You must possess yourselves of the power to protect yourselves. If the ballot will do, so much the better—for the other fellow.
With all the power in its hands the proletariat can free itself. You cannot stop its robbery by leaving representatives of the robbing class in power.
The workingmen to-day have no means or power of enforcing their mandate or agreements, while the capitalists—few in number—are backed by all the powers of the State, and vested with the ownership of the means of existence. Formerly it was chattel slavery; then feudal serfdom; now wage-slavery.
One “Professor” had said socialism would mean a reversion to barbarism. Barbarism would at least be preferable to modern “civilization.” Why, there are dozens of hungry men and women in Vancouver tonight—this glorious, prosperous Christmas eve.
The vilest holes of debauchery, prostitution, human degradation and cesspools of iniquity exist within the shadow of this very hall—with the consent of Mr. Business Man and Mr. Church Man, all for the glory of God and Profit.
As you all know we have developed some of the ablest, Godliest, and highest types of morality and refinement in polite business society the world ever knew. For instance, our insurance men, copper kings, oil kings, and that whole bunch of scallywags engaged in the business of what?—Skinning the workers, and dividing the swag.
And the workers?
Why, many of them are so busy upholding the dignity of labor that they stay up and slave all night in order to preserve it.
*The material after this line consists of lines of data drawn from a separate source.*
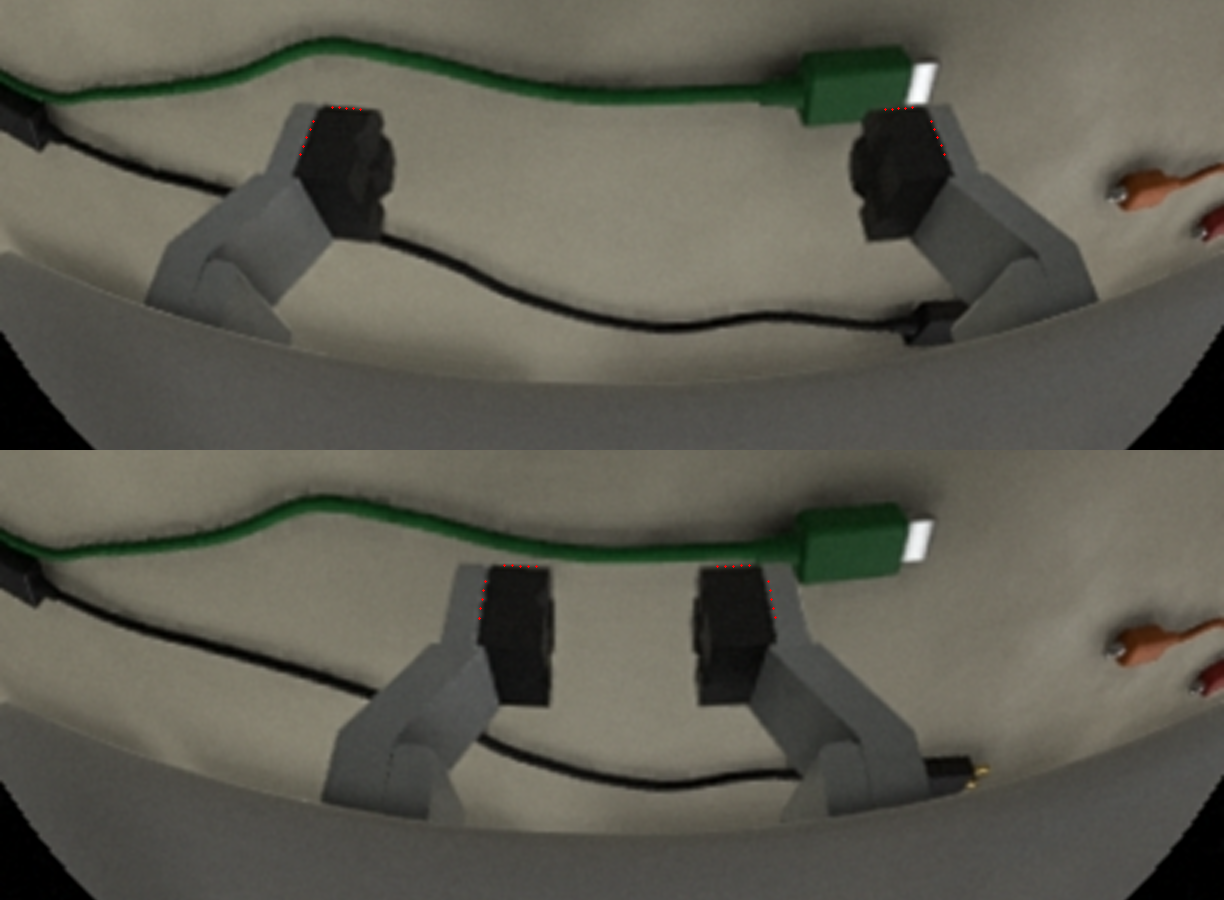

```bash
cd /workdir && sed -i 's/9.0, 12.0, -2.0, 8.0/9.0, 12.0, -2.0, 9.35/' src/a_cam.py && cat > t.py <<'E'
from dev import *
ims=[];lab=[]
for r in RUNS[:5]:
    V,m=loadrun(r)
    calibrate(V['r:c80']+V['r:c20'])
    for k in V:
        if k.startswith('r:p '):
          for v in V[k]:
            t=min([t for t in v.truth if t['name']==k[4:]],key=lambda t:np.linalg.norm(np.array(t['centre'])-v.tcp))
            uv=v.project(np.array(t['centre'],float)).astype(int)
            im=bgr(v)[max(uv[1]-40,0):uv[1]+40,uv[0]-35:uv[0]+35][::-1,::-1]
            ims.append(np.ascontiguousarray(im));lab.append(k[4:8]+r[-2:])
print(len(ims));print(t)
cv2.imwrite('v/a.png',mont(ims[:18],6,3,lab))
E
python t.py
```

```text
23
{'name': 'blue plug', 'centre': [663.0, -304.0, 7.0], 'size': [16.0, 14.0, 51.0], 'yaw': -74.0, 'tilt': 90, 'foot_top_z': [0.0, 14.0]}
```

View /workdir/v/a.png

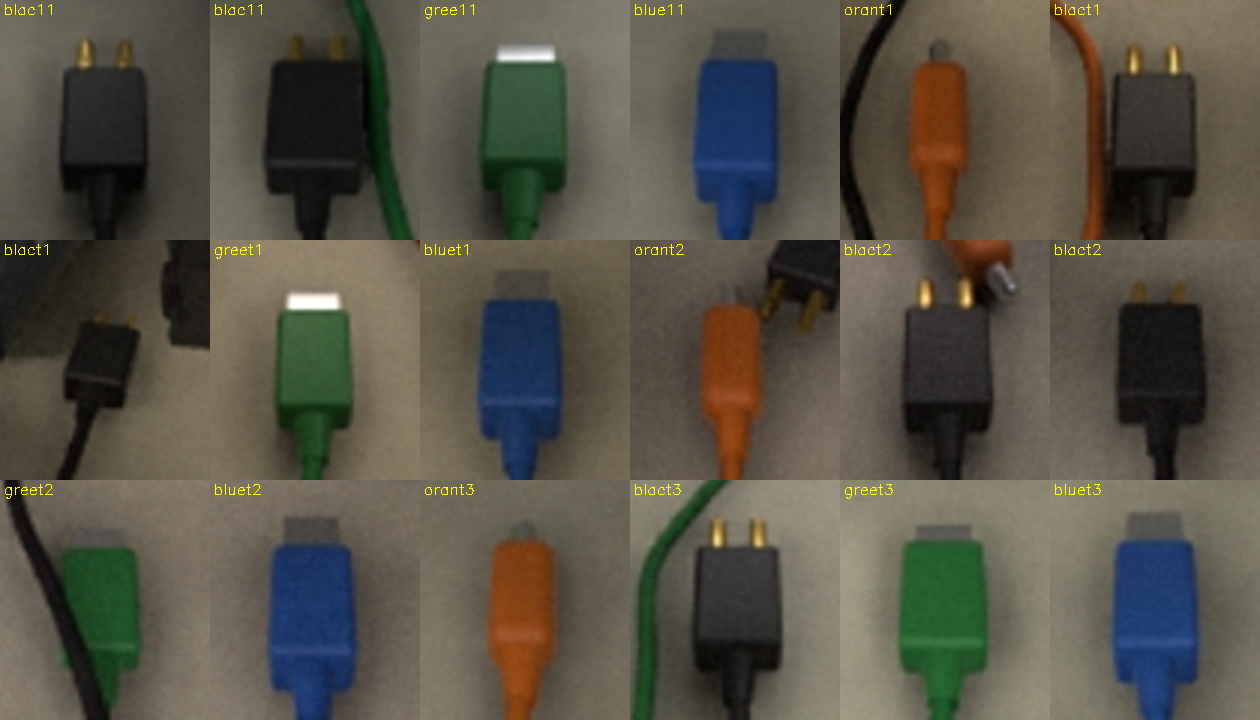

Current events throughout the world, in Russia as elsewhere, are making plain the mission of the working class. In France, in Germany, in the United States, and even in reactionary England, the workers are more than beginning to recognize that if they would be free they must themselves strike the blow—and assert their freedom.
It is a tremendous task. But the campaign everywhere is being waged with a persistence never duplicated in all history.
The Twentieth Century belongs to the Proletariat.
The Russians are sounding the advance. Capitalism cannot much longer stand; it must choke for need of further markets to conquer.
The proletariat will be compelled to accomplish its mission—no matter what the cost.
“And I intend to live to see the flag of freedom float o’er every country on top of this earth!” concluded the speaker amid spontaneous applause.
After the collection, a few questions, and some little discussion the meeting adjourned, stirred with the spirit of the “Marseillaise.”
—“The Mission of the Working Class,” Western Clarion, 30 Dec. 1905, 4.